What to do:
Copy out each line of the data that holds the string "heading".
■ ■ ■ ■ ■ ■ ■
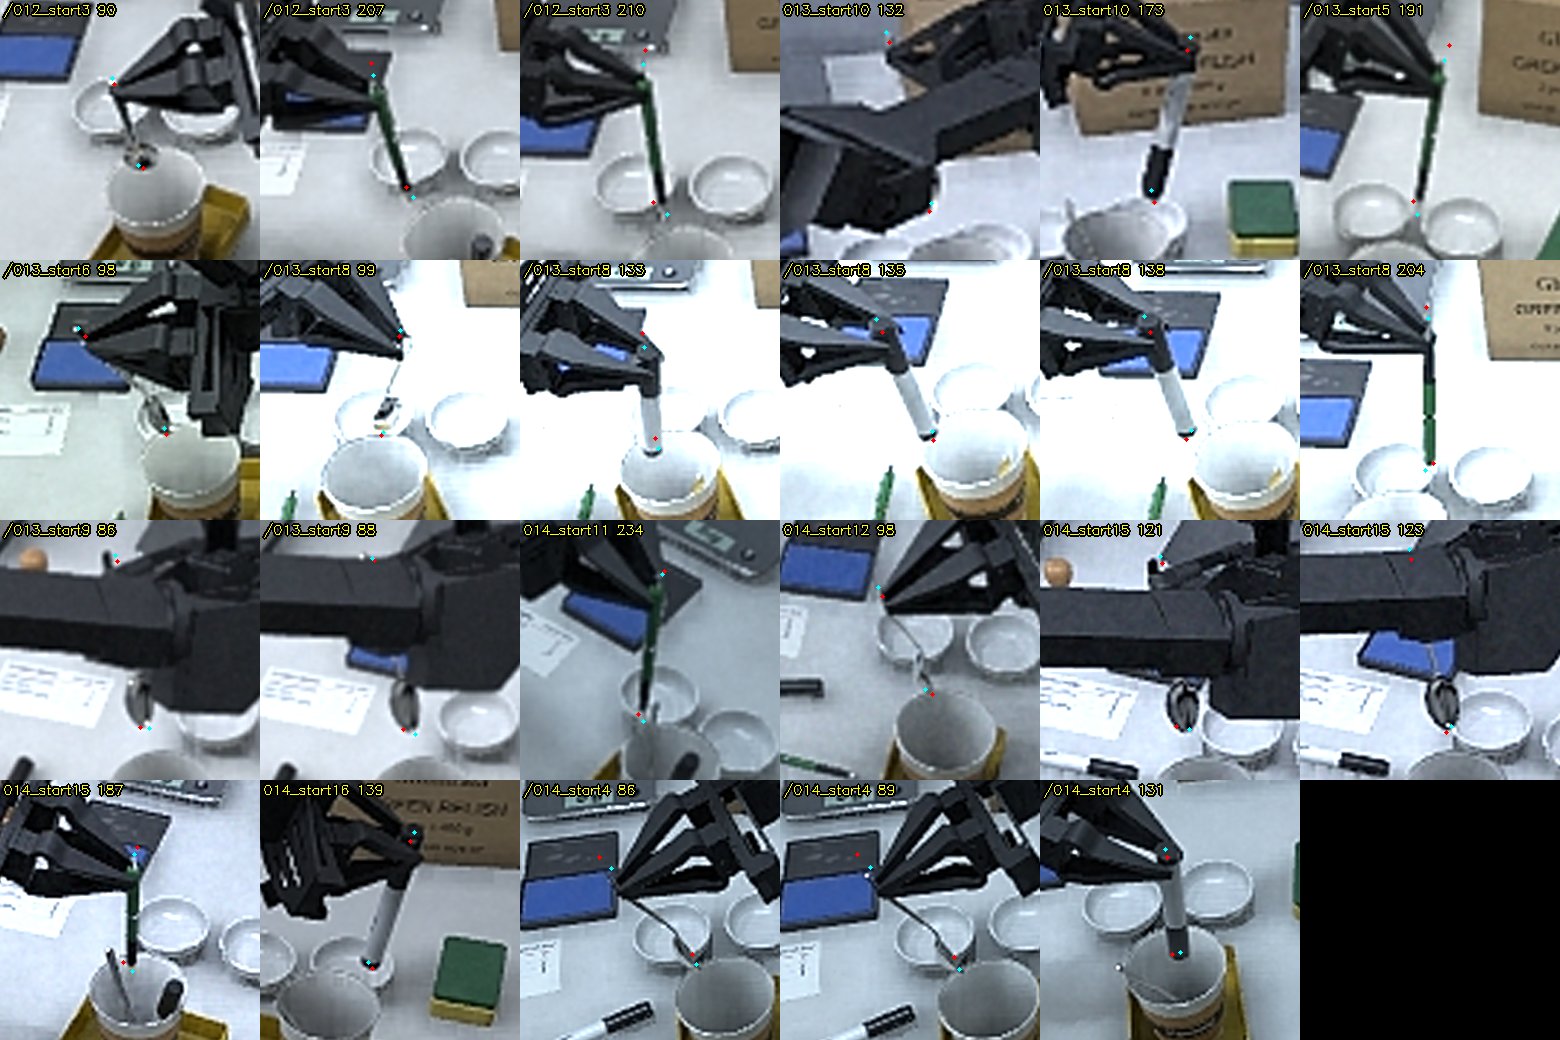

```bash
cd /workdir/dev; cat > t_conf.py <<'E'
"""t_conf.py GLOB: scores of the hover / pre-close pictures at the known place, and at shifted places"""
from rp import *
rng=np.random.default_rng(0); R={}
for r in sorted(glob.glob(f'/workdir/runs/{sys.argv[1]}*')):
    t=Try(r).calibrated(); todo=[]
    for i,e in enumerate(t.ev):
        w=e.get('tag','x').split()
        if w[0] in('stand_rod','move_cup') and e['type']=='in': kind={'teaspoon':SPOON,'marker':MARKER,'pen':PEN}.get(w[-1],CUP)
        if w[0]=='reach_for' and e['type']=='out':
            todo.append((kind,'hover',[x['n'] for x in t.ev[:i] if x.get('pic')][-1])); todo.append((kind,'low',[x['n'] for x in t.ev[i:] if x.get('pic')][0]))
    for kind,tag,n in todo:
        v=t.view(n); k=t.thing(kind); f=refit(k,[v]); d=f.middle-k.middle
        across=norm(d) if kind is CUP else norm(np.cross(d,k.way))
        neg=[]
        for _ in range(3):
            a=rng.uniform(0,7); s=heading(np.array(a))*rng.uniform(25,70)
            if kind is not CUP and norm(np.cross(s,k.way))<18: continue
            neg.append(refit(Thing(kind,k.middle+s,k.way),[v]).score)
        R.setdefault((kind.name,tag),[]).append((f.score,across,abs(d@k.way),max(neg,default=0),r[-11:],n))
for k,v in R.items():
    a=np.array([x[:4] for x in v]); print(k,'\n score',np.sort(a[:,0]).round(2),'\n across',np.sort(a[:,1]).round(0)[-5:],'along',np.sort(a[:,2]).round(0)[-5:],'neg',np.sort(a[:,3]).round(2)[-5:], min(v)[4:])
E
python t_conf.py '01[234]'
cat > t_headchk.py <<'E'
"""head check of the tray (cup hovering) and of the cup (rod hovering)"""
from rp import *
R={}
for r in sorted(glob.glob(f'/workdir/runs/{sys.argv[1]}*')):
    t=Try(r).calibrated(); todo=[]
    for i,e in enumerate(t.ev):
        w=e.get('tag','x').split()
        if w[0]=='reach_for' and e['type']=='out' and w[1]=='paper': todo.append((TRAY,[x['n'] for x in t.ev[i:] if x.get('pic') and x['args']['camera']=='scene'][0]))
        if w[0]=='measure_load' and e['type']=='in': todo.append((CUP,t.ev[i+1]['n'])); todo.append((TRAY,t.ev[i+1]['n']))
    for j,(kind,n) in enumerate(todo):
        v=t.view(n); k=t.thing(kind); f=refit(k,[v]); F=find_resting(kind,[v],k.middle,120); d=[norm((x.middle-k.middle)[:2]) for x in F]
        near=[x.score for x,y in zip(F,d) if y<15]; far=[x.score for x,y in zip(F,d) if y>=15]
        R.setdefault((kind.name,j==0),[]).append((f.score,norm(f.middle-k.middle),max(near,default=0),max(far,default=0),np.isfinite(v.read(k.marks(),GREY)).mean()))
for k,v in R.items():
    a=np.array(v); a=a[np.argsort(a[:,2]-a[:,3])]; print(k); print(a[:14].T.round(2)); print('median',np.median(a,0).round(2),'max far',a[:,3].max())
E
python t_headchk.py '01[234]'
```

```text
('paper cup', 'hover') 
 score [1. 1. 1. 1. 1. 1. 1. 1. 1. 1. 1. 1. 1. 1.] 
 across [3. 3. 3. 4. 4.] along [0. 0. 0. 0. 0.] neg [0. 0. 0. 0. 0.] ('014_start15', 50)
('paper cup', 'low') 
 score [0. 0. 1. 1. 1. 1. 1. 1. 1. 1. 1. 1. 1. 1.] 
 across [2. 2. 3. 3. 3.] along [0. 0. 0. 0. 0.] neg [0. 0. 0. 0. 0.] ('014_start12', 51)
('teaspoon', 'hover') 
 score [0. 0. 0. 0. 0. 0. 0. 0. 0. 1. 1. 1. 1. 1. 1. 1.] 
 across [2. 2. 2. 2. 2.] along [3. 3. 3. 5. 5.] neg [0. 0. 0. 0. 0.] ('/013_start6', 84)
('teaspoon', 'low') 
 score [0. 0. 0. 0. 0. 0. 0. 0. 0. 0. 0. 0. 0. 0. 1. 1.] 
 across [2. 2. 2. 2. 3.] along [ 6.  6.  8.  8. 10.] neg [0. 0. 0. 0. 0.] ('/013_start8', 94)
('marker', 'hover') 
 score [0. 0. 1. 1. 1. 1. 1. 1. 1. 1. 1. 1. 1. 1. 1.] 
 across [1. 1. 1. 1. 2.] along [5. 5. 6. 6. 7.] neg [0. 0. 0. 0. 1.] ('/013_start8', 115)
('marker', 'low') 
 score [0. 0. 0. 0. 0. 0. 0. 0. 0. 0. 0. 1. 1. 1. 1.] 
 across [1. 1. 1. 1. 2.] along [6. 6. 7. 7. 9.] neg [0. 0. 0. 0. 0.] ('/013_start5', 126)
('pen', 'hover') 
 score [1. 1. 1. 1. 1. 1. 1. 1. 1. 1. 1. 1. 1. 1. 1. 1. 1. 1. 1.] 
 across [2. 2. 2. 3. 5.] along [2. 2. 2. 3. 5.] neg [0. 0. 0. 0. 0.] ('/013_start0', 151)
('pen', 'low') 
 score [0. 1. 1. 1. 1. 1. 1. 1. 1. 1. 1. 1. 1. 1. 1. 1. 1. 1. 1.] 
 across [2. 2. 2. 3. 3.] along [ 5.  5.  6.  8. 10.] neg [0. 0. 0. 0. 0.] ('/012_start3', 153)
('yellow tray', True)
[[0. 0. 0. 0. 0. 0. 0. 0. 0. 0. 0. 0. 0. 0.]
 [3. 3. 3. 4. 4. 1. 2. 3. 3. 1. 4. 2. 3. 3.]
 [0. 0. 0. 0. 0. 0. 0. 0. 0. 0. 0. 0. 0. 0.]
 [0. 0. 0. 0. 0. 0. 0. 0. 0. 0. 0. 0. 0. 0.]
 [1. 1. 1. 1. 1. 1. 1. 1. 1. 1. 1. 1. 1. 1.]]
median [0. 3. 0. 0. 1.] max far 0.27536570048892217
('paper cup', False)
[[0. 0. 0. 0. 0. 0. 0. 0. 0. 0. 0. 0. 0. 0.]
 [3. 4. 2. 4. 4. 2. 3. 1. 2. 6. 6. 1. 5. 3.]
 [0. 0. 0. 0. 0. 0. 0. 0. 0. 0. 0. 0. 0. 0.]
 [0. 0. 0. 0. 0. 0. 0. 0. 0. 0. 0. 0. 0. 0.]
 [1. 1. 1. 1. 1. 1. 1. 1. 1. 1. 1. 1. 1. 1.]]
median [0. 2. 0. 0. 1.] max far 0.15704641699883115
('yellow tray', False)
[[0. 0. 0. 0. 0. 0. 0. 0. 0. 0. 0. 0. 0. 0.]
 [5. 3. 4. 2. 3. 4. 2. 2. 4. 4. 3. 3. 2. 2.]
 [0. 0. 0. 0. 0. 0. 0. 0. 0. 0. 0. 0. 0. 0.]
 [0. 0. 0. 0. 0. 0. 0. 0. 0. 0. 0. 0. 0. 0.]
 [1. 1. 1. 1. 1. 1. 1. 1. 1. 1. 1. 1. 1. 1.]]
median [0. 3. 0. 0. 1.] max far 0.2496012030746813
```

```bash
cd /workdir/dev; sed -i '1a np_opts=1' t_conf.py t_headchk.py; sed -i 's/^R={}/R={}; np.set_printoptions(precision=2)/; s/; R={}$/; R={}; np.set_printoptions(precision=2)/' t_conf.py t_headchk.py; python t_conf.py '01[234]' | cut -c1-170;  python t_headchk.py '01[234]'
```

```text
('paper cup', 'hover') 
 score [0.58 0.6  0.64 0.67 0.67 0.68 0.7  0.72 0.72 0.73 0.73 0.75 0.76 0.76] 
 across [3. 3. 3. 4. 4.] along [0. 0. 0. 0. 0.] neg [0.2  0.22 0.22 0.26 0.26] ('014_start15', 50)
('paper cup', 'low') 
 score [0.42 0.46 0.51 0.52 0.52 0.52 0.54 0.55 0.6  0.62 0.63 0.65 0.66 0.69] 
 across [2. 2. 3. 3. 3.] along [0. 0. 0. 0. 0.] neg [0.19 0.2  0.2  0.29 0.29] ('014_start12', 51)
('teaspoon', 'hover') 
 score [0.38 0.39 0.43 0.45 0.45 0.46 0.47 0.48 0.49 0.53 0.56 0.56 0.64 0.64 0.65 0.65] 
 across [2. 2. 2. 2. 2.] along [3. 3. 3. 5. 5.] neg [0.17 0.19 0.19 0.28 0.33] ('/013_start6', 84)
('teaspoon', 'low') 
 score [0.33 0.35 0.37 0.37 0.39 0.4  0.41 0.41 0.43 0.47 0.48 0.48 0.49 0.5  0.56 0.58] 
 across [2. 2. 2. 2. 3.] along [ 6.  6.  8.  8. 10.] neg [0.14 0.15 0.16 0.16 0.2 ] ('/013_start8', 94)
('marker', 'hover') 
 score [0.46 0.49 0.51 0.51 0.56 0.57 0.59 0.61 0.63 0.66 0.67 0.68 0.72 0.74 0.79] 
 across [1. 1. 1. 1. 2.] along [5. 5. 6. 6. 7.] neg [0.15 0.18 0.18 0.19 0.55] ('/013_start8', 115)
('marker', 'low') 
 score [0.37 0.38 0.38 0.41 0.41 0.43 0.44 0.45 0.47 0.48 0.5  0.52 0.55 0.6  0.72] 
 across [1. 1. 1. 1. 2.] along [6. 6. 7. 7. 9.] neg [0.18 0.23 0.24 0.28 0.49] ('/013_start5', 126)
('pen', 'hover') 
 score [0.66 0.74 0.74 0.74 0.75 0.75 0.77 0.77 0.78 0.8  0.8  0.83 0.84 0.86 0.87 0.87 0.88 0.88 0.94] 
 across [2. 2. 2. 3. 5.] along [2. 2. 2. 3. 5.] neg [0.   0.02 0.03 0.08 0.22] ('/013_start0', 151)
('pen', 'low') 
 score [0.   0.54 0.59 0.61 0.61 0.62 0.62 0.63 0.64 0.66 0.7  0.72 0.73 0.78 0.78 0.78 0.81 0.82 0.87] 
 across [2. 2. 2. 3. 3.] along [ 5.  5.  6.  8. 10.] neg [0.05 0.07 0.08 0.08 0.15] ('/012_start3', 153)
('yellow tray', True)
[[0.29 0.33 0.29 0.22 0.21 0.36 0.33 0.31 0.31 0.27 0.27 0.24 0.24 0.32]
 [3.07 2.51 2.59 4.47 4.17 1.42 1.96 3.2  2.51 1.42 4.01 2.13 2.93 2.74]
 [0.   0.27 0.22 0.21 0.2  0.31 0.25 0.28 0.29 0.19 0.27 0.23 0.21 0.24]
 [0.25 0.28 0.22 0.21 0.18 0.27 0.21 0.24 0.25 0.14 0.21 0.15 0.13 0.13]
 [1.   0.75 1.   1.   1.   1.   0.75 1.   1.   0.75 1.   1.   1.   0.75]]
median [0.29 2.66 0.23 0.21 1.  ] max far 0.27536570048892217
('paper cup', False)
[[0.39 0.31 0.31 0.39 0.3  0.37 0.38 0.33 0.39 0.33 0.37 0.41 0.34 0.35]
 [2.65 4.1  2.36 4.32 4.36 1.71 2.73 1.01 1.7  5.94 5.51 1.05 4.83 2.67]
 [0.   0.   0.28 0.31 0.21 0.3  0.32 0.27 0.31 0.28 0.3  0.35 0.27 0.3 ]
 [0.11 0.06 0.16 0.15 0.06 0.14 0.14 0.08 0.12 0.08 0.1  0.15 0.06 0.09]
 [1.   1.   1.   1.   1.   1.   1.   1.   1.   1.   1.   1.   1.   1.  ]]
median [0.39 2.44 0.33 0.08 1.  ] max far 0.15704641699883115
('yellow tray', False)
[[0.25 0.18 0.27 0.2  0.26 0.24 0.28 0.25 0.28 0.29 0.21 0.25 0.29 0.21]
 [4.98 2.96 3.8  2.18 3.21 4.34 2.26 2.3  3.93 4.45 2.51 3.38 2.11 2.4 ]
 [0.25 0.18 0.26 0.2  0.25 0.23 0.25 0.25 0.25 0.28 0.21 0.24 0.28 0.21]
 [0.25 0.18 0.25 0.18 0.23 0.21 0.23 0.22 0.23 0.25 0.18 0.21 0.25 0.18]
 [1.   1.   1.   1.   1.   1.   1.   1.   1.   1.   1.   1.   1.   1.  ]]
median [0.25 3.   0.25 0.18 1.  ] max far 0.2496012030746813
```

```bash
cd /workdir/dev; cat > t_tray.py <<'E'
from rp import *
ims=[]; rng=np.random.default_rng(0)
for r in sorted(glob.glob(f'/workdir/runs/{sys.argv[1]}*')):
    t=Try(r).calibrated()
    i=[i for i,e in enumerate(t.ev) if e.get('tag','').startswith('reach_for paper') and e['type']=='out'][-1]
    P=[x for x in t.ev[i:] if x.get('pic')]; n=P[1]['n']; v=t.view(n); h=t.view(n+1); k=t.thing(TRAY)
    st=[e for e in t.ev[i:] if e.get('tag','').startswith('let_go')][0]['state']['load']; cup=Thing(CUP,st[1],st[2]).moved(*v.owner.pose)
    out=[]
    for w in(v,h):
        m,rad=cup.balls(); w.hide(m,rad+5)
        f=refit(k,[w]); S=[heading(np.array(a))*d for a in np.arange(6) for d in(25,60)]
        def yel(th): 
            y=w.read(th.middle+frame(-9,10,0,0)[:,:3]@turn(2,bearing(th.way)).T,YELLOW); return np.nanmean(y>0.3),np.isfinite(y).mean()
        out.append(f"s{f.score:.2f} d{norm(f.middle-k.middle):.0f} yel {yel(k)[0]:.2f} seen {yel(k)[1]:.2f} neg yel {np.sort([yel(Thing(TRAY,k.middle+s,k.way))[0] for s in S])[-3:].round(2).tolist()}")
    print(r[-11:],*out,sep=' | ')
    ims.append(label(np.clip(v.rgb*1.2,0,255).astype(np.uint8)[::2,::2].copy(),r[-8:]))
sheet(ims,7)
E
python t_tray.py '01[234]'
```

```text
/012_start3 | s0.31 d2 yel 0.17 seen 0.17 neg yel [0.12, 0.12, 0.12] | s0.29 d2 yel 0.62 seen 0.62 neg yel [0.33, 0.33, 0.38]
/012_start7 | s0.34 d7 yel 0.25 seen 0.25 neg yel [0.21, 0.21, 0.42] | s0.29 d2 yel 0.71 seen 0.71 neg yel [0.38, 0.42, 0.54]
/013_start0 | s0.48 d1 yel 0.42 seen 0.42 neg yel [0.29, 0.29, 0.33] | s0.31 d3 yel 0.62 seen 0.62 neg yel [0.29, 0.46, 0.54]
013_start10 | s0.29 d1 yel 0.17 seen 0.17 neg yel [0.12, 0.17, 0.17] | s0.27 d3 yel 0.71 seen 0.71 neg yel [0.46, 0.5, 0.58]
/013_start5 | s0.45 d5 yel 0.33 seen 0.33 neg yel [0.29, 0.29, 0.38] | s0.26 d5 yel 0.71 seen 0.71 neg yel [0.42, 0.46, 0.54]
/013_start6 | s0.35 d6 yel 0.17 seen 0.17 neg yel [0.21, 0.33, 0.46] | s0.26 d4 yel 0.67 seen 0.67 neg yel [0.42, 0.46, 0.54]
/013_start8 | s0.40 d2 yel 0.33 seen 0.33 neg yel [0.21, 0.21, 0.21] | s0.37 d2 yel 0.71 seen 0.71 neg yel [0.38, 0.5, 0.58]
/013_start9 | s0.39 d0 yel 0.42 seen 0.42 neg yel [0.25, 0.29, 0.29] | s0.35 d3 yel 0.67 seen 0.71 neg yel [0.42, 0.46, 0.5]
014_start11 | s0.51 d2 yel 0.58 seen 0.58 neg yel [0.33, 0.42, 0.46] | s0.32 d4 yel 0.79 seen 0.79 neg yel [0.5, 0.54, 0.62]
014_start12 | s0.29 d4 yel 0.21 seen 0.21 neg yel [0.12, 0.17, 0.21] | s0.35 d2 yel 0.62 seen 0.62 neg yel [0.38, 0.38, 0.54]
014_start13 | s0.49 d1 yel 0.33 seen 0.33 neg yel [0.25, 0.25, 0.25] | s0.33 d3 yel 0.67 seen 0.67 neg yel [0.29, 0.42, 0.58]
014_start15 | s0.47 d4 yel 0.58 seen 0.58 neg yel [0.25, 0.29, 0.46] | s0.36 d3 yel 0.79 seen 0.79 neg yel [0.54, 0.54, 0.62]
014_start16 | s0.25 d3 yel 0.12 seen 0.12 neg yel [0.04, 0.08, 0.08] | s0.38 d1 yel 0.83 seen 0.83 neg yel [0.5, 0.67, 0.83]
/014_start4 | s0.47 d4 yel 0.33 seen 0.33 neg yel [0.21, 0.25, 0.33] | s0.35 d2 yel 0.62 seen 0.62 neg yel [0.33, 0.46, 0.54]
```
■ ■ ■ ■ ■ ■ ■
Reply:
            a=rng.uniform(0,7); s=heading(np.array(a))*rng.uniform(25,70)
        f=refit(k,[w]); S=[heading(np.array(a))*d for a in np.arange(6) for d in(25,60)]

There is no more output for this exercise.